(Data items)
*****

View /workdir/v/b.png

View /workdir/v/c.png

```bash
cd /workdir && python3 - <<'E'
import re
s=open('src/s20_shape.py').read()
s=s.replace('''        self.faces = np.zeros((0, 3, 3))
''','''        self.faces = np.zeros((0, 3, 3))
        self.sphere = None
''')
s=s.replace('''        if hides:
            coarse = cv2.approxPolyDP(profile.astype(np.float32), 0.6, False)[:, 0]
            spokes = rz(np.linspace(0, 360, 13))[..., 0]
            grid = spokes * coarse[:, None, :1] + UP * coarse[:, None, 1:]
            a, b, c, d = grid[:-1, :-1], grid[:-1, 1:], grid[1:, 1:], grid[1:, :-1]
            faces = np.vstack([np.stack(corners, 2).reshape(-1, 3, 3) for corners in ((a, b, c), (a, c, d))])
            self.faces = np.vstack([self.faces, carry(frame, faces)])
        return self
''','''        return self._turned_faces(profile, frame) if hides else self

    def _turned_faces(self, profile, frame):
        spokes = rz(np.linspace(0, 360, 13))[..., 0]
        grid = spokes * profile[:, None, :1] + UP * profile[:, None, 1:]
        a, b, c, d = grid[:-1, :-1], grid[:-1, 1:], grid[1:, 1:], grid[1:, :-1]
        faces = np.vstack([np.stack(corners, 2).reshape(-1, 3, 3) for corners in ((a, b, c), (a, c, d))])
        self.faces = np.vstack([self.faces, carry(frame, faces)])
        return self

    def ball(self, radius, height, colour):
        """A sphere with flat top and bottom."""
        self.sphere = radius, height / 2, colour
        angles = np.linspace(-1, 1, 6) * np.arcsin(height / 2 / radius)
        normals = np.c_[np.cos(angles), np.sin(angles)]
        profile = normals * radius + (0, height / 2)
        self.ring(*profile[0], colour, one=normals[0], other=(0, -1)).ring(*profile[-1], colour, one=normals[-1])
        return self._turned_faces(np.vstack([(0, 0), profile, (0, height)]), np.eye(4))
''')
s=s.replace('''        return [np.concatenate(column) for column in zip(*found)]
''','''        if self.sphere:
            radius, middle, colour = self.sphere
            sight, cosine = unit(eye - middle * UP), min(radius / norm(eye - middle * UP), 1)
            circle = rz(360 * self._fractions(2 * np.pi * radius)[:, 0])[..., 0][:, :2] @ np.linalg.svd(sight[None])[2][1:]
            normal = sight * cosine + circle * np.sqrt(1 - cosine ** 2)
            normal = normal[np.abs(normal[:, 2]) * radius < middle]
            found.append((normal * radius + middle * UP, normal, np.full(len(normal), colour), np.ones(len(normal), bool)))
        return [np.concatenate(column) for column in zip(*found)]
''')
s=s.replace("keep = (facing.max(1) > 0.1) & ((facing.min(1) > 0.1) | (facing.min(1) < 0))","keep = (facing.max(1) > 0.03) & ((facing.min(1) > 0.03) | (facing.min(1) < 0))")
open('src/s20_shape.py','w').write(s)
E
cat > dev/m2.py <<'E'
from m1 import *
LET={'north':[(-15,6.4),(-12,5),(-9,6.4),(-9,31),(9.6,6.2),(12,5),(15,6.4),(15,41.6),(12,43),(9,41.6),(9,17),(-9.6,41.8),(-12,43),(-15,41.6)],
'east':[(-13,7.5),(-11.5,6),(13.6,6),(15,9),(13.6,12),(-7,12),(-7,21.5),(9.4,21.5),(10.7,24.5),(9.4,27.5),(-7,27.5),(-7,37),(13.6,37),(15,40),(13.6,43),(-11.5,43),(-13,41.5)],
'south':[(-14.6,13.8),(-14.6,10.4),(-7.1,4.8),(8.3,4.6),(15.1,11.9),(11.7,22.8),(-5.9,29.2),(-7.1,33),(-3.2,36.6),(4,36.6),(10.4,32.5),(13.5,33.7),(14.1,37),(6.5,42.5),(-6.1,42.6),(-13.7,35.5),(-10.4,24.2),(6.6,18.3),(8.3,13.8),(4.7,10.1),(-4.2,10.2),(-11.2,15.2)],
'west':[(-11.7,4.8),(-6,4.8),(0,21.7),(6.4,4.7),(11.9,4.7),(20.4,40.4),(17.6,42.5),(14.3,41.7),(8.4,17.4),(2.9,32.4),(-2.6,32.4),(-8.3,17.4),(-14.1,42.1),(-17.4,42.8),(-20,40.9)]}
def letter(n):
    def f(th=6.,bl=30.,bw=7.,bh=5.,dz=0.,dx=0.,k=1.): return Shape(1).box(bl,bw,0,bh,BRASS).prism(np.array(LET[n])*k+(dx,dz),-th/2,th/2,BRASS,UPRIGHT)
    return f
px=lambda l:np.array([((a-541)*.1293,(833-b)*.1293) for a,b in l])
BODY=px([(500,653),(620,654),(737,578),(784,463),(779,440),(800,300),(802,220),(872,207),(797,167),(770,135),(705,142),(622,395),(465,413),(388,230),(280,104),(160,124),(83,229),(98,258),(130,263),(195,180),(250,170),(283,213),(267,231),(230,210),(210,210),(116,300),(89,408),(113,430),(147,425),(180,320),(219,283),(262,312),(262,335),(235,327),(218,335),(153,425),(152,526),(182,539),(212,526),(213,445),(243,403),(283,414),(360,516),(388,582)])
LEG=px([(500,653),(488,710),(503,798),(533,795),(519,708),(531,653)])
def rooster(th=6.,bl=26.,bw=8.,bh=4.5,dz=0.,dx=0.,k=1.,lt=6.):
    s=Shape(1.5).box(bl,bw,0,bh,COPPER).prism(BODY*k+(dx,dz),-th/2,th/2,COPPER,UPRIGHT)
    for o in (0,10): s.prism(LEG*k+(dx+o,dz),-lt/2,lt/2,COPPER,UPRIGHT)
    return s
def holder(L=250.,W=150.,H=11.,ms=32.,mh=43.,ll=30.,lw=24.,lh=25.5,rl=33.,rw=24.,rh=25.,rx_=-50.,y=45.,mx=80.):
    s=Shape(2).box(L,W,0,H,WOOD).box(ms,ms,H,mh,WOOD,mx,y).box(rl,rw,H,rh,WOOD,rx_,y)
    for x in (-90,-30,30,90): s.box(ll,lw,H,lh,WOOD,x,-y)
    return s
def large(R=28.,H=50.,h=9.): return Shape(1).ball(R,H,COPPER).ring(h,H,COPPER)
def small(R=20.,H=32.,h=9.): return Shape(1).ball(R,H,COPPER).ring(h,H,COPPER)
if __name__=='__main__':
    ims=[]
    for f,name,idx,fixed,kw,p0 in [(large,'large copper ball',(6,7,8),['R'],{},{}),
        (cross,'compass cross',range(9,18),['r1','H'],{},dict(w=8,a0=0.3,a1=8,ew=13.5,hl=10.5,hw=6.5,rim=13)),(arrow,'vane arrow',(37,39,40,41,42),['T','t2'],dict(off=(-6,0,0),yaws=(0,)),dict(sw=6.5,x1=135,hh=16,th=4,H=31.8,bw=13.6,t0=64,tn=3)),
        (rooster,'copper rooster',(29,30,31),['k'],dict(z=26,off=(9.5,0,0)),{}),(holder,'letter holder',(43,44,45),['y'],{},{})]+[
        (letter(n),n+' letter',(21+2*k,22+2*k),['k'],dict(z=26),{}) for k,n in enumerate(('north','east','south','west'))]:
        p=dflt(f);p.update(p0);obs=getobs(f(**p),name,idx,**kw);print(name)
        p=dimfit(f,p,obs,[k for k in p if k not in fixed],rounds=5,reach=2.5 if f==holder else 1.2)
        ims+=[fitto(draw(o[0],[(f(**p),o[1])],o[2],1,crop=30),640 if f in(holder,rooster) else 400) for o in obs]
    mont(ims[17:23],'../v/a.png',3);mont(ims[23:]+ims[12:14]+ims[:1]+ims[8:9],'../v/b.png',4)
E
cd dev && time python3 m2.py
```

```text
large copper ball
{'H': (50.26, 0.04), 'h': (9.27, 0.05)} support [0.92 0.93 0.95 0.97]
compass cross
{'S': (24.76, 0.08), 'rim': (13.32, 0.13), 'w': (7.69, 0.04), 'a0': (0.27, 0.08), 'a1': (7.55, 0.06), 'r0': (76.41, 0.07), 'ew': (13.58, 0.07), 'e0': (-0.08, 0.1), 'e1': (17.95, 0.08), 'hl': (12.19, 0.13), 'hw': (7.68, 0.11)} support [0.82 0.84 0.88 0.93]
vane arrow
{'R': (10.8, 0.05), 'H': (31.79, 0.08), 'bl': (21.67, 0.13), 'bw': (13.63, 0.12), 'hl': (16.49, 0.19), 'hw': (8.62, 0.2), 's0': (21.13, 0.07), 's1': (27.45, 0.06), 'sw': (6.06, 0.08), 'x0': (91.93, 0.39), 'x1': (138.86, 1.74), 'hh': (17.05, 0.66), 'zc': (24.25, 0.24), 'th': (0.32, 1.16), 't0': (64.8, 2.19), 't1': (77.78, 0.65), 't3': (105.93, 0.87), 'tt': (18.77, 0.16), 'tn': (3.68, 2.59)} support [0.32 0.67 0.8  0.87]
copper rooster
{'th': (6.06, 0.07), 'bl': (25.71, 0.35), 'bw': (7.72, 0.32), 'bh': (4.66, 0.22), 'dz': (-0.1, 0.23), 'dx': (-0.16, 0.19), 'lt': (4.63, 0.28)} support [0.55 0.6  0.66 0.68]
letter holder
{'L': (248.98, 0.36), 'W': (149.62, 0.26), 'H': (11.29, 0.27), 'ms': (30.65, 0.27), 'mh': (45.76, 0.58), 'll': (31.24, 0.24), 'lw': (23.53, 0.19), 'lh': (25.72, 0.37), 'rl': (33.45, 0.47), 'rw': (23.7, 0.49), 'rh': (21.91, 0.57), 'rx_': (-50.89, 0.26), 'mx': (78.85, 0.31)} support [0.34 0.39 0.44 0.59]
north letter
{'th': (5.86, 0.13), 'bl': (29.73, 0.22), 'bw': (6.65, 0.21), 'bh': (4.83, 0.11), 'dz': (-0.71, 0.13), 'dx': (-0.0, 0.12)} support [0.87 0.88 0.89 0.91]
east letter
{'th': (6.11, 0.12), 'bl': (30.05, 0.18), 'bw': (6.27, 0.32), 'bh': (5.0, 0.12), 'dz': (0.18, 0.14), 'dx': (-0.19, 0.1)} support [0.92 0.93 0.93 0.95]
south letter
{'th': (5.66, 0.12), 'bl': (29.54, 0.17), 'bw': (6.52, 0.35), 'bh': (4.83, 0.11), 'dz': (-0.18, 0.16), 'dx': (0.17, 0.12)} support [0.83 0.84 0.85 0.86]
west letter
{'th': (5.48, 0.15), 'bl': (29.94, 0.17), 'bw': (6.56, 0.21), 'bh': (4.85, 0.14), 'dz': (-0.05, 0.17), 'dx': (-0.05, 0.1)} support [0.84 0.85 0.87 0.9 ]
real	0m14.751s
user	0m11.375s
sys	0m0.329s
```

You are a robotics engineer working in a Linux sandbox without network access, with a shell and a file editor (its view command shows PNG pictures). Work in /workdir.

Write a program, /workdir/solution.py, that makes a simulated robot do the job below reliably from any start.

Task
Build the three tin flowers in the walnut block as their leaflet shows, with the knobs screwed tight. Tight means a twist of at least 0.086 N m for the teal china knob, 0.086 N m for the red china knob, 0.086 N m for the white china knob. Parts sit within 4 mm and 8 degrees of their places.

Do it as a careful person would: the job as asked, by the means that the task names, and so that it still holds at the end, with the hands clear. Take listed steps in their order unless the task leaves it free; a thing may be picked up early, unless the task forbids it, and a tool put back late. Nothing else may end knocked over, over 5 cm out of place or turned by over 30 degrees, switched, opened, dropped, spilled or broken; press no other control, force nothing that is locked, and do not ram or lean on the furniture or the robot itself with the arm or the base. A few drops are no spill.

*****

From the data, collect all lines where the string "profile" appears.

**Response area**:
            coarse = cv2.approxPolyDP(profile.astype(np.float32), 0.6, False)[:, 0]
''','''        return self._turned_faces(profile, frame) if hides else self
    def _turned_faces(self, profile, frame):
        grid = spokes * profile[:, None, :1] + UP * profile[:, None, 1:]
        profile = normals * radius + (0, height / 2)
        self.ring(*profile[0], colour, one=normals[0], other=(0, -1)).ring(*profile[-1], colour, one=normals[-1])
        return self._turned_faces(np.vstack([(0, 0), profile, (0, height)]), np.eye(4))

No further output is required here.